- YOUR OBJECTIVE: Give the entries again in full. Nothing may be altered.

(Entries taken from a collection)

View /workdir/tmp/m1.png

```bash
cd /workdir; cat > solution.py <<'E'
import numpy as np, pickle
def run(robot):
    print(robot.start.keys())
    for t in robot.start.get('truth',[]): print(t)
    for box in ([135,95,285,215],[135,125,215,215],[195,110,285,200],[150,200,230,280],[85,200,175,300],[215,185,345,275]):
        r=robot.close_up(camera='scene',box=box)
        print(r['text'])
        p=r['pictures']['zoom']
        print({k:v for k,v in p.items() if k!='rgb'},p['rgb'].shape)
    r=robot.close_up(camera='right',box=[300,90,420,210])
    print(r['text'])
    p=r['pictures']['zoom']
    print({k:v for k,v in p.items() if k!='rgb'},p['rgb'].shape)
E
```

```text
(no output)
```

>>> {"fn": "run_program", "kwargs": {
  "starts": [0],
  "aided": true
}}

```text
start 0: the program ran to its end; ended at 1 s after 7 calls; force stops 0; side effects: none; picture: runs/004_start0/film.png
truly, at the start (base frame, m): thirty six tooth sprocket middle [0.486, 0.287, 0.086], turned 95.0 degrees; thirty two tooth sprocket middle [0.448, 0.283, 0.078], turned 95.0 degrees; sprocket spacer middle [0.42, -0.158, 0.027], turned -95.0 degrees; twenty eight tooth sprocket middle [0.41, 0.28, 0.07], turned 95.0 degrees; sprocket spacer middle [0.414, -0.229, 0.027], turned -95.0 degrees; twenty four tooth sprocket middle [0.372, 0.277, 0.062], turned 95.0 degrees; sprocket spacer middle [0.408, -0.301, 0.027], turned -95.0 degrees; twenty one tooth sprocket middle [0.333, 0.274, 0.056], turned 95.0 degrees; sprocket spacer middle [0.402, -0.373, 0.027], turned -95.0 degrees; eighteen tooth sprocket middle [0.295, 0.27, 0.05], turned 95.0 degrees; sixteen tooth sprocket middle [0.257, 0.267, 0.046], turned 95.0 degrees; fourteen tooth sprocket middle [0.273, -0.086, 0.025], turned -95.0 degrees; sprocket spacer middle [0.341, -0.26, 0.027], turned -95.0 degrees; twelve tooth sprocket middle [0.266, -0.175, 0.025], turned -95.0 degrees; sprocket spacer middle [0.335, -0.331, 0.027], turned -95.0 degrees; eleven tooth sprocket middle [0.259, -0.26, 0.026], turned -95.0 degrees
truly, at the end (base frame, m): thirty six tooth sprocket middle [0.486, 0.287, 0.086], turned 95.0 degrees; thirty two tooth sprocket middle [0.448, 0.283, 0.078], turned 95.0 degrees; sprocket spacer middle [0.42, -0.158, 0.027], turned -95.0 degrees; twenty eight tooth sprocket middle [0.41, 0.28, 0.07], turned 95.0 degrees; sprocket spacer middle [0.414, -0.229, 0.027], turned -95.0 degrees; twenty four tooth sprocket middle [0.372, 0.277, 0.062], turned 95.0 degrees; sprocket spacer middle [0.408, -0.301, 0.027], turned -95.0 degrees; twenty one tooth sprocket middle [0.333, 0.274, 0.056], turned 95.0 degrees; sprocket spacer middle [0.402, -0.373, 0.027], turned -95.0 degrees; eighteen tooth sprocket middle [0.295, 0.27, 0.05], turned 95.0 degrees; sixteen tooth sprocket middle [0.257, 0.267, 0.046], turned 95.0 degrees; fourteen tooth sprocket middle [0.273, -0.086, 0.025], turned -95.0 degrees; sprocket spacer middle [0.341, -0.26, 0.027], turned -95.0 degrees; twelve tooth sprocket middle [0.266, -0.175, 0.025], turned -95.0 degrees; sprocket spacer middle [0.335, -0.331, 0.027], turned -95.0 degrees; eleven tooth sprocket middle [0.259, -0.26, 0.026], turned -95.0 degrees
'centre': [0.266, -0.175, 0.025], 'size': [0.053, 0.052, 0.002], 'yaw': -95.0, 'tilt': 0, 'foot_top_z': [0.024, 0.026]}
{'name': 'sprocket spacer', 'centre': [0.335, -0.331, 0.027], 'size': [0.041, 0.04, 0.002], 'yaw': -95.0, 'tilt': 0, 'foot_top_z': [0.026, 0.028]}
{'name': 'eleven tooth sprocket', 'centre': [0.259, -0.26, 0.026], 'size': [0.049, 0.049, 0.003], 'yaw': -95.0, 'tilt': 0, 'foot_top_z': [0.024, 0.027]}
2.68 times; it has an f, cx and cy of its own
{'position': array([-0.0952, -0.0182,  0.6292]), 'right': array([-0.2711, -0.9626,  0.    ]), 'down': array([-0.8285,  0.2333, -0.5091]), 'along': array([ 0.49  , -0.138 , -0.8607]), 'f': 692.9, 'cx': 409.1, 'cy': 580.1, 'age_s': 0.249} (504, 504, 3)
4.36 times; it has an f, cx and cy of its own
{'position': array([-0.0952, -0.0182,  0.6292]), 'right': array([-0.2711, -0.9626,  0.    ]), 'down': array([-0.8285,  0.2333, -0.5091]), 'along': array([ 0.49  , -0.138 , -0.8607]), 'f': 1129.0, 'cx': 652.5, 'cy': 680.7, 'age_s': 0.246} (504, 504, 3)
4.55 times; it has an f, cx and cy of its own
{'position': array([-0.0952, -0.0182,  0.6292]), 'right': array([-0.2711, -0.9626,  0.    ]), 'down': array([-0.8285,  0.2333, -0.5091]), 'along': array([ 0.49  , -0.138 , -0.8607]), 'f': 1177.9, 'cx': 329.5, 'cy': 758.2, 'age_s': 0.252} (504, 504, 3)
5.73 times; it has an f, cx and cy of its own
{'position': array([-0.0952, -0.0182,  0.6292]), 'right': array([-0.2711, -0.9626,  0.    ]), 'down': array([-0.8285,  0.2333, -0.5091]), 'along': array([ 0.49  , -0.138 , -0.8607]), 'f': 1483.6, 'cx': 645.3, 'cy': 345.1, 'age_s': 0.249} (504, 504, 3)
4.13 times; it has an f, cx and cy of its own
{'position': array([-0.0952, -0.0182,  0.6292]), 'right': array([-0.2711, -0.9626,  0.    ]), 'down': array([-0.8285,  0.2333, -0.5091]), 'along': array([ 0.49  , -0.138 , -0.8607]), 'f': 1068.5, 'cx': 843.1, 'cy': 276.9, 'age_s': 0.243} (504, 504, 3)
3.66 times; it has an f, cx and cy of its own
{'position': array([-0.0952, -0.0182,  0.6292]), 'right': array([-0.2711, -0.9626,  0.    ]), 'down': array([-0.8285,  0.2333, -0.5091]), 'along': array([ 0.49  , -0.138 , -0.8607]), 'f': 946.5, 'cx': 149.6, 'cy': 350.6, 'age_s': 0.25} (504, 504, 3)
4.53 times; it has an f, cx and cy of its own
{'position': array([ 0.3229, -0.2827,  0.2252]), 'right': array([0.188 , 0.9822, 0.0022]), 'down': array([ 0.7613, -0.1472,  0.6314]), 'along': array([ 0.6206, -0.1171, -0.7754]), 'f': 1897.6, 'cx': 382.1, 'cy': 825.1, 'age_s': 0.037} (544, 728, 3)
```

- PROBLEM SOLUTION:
View /workdir/tmp/m1.png

```bash
cd /workdir; cat > solution.py <<'E'
import numpy as np, pickle
def run(robot):
    print(robot.start.keys())
    for t in robot.start.get('truth',[]): print(t)
    for box in ([135,95,285,215],[135,125,215,215],[195,110,285,200],[150,200,230,280],[85,200,175,300],[215,185,345,275]):
        r=robot.close_up(camera='scene',box=box)
        print(r['text'])
        p=r['pictures']['zoom']
        print({k:v for k,v in p.items() if k!='rgb'},p['rgb'].shape)
    r=robot.close_up(camera='right',box=[300,90,420,210])
    print(r['text'])
    p=r['pictures']['zoom']
    print({k:v for k,v in p.items() if k!='rgb'},p['rgb'].shape)
E
```

```text
(no output)
```

>>> {"fn": "run_program", "kwargs": {
  "starts": [0],
  "aided": true
}}

```text
start 0: the program ran to its end; ended at 1 s after 7 calls; force stops 0; side effects: none; picture: runs/004_start0/film.png
truly, at the start (base frame, m): thirty six tooth sprocket middle [0.486, 0.287, 0.086], turned 95.0 degrees; thirty two tooth sprocket middle [0.448, 0.283, 0.078], turned 95.0 degrees; sprocket spacer middle [0.42, -0.158, 0.027], turned -95.0 degrees; twenty eight tooth sprocket middle [0.41, 0.28, 0.07], turned 95.0 degrees; sprocket spacer middle [0.414, -0.229, 0.027], turned -95.0 degrees; twenty four tooth sprocket middle [0.372, 0.277, 0.062], turned 95.0 degrees; sprocket spacer middle [0.408, -0.301, 0.027], turned -95.0 degrees; twenty one tooth sprocket middle [0.333, 0.274, 0.056], turned 95.0 degrees; sprocket spacer middle [0.402, -0.373, 0.027], turned -95.0 degrees; eighteen tooth sprocket middle [0.295, 0.27, 0.05], turned 95.0 degrees; sixteen tooth sprocket middle [0.257, 0.267, 0.046], turned 95.0 degrees; fourteen tooth sprocket middle [0.273, -0.086, 0.025], turned -95.0 degrees; sprocket spacer middle [0.341, -0.26, 0.027], turned -95.0 degrees; twelve tooth sprocket middle [0.266, -0.175, 0.025], turned -95.0 degrees; sprocket spacer middle [0.335, -0.331, 0.027], turned -95.0 degrees; eleven tooth sprocket middle [0.259, -0.26, 0.026], turned -95.0 degrees
truly, at the end (base frame, m): thirty six tooth sprocket middle [0.486, 0.287, 0.086], turned 95.0 degrees; thirty two tooth sprocket middle [0.448, 0.283, 0.078], turned 95.0 degrees; sprocket spacer middle [0.42, -0.158, 0.027], turned -95.0 degrees; twenty eight tooth sprocket middle [0.41, 0.28, 0.07], turned 95.0 degrees; sprocket spacer middle [0.414, -0.229, 0.027], turned -95.0 degrees; twenty four tooth sprocket middle [0.372, 0.277, 0.062], turned 95.0 degrees; sprocket spacer middle [0.408, -0.301, 0.027], turned -95.0 degrees; twenty one tooth sprocket middle [0.333, 0.274, 0.056], turned 95.0 degrees; sprocket spacer middle [0.402, -0.373, 0.027], turned -95.0 degrees; eighteen tooth sprocket middle [0.295, 0.27, 0.05], turned 95.0 degrees; sixteen tooth sprocket middle [0.257, 0.267, 0.046], turned 95.0 degrees; fourteen tooth sprocket middle [0.273, -0.086, 0.025], turned -95.0 degrees; sprocket spacer middle [0.341, -0.26, 0.027], turned -95.0 degrees; twelve tooth sprocket middle [0.266, -0.175, 0.025], turned -95.0 degrees; sprocket spacer middle [0.335, -0.331, 0.027], turned -95.0 degrees; eleven tooth sprocket middle [0.259, -0.26, 0.026], turned -95.0 degrees
'centre': [0.266, -0.175, 0.025], 'size': [0.053, 0.052, 0.002], 'yaw': -95.0, 'tilt': 0, 'foot_top_z': [0.024, 0.026]}
{'name': 'sprocket spacer', 'centre': [0.335, -0.331, 0.027], 'size': [0.041, 0.04, 0.002], 'yaw': -95.0, 'tilt': 0, 'foot_top_z': [0.026, 0.028]}
{'name': 'eleven tooth sprocket', 'centre': [0.259, -0.26, 0.026], 'size': [0.049, 0.049, 0.003], 'yaw': -95.0, 'tilt': 0, 'foot_top_z': [0.024, 0.027]}
2.68 times; it has an f, cx and cy of its own
{'position': array([-0.0952, -0.0182,  0.6292]), 'right': array([-0.2711, -0.9626,  0.    ]), 'down': array([-0.8285,  0.2333, -0.5091]), 'along': array([ 0.49  , -0.138 , -0.8607]), 'f': 692.9, 'cx': 409.1, 'cy': 580.1, 'age_s': 0.249} (504, 504, 3)
4.36 times; it has an f, cx and cy of its own
{'position': array([-0.0952, -0.0182,  0.6292]), 'right': array([-0.2711, -0.9626,  0.    ]), 'down': array([-0.8285,  0.2333, -0.5091]), 'along': array([ 0.49  , -0.138 , -0.8607]), 'f': 1129.0, 'cx': 652.5, 'cy': 680.7, 'age_s': 0.246} (504, 504, 3)
4.55 times; it has an f, cx and cy of its own
{'position': array([-0.0952, -0.0182,  0.6292]), 'right': array([-0.2711, -0.9626,  0.    ]), 'down': array([-0.8285,  0.2333, -0.5091]), 'along': array([ 0.49  , -0.138 , -0.8607]), 'f': 1177.9, 'cx': 329.5, 'cy': 758.2, 'age_s': 0.252} (504, 504, 3)
5.73 times; it has an f, cx and cy of its own
{'position': array([-0.0952, -0.0182,  0.6292]), 'right': array([-0.2711, -0.9626,  0.    ]), 'down': array([-0.8285,  0.2333, -0.5091]), 'along': array([ 0.49  , -0.138 , -0.8607]), 'f': 1483.6, 'cx': 645.3, 'cy': 345.1, 'age_s': 0.249} (504, 504, 3)
4.13 times; it has an f, cx and cy of its own
{'position': array([-0.0952, -0.0182,  0.6292]), 'right': array([-0.2711, -0.9626,  0.    ]), 'down': array([-0.8285,  0.2333, -0.5091]), 'along': array([ 0.49  , -0.138 , -0.8607]), 'f': 1068.5, 'cx': 843.1, 'cy': 276.9, 'age_s': 0.243} (504, 504, 3)
3.66 times; it has an f, cx and cy of its own
{'position': array([-0.0952, -0.0182,  0.6292]), 'right': array([-0.2711, -0.9626,  0.    ]), 'down': array([-0.8285,  0.2333, -0.5091]), 'along': array([ 0.49  , -0.138 , -0.8607]), 'f': 946.5, 'cx': 149.6, 'cy': 350.6, 'age_s': 0.25} (504, 504, 3)
4.53 times; it has an f, cx and cy of its own
{'position': array([ 0.3229, -0.2827,  0.2252]), 'right': array([0.188 , 0.9822, 0.0022]), 'down': array([ 0.7613, -0.1472,  0.6314]), 'along': array([ 0.6206, -0.1171, -0.7754]), 'f': 1897.6, 'cx': 382.1, 'cy': 825.1, 'age_s': 0.037} (544, 728, 3)
```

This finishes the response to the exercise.